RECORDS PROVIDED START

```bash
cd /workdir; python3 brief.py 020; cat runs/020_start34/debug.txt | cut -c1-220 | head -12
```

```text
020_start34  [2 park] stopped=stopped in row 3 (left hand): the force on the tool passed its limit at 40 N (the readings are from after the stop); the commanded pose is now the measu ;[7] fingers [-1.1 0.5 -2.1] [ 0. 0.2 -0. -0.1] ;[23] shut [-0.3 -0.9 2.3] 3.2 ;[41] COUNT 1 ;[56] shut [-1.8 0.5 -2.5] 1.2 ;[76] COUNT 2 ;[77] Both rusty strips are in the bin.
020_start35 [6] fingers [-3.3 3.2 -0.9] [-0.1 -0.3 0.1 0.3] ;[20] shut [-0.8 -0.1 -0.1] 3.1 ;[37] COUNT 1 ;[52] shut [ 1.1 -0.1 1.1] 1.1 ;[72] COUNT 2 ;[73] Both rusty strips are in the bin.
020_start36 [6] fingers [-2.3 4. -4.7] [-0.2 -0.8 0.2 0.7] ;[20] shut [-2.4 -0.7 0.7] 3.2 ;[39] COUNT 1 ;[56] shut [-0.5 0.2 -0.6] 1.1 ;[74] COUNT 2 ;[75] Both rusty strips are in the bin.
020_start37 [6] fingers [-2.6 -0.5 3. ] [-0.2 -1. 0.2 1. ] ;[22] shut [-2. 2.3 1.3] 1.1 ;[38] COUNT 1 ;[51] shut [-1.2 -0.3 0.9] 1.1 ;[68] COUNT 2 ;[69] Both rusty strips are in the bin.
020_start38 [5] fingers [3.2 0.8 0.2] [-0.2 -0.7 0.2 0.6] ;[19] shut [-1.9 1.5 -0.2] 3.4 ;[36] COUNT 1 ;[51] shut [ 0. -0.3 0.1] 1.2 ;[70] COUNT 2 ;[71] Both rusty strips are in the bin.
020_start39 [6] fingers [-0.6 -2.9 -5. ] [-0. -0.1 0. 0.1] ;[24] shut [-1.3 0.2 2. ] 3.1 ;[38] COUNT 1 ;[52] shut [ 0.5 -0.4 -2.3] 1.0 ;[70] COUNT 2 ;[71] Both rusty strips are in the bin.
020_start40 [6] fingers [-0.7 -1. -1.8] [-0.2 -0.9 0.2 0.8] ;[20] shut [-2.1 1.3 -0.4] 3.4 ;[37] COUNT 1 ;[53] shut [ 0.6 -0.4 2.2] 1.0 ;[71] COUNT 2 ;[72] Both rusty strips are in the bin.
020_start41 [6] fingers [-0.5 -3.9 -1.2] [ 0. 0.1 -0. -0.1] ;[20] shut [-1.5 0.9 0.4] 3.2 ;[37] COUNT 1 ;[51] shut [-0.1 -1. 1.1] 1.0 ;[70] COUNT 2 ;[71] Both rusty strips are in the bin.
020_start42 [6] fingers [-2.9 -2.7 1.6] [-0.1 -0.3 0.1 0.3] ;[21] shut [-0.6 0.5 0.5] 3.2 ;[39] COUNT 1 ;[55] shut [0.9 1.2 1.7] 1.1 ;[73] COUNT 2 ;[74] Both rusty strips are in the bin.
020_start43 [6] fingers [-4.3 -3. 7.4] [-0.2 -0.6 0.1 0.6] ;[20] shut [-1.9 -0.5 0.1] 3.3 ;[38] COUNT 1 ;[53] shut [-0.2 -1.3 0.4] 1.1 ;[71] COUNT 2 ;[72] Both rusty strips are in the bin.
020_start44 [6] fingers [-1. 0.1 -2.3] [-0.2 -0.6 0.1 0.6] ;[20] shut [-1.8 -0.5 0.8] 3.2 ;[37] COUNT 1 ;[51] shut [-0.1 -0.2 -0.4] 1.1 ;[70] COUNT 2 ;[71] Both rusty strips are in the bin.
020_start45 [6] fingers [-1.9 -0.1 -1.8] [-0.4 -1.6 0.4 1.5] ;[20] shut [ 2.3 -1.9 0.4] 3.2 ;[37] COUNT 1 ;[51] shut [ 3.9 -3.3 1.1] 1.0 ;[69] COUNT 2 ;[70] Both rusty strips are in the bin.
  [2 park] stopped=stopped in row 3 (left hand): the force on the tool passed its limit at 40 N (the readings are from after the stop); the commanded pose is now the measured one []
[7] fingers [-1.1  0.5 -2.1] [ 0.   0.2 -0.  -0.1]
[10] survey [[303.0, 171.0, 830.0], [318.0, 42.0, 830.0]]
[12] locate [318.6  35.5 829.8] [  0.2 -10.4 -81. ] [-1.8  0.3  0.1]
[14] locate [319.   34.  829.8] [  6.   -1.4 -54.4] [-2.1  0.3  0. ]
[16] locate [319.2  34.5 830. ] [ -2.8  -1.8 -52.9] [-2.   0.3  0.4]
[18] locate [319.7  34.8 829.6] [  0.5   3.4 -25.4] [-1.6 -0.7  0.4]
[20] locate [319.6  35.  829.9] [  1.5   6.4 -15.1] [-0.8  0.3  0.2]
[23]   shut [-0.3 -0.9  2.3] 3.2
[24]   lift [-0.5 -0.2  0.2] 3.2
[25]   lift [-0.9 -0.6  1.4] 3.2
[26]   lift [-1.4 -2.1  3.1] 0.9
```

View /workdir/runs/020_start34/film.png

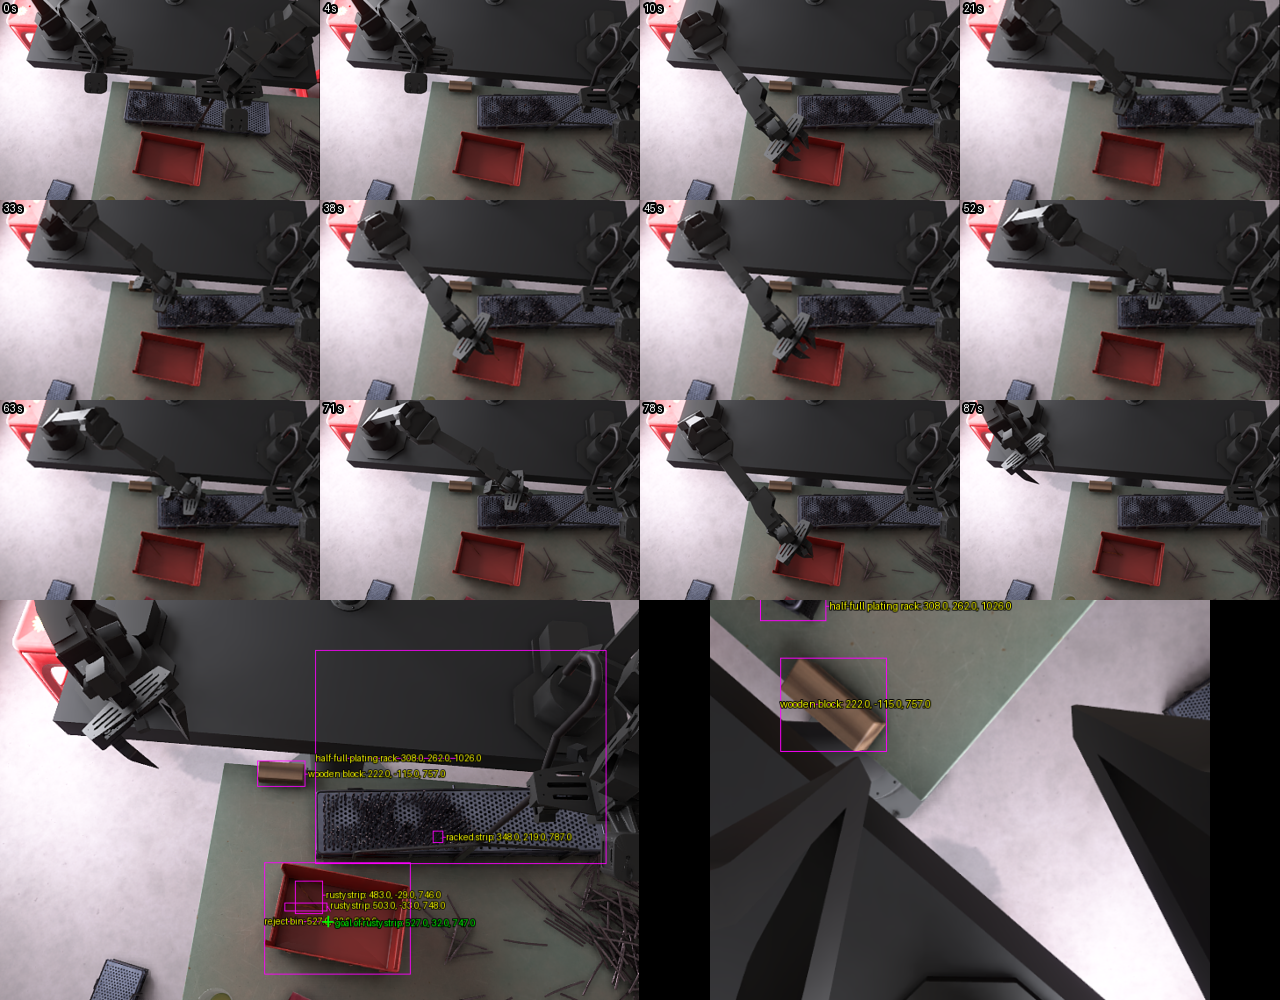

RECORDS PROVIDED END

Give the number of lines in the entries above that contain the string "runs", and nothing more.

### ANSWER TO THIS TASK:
2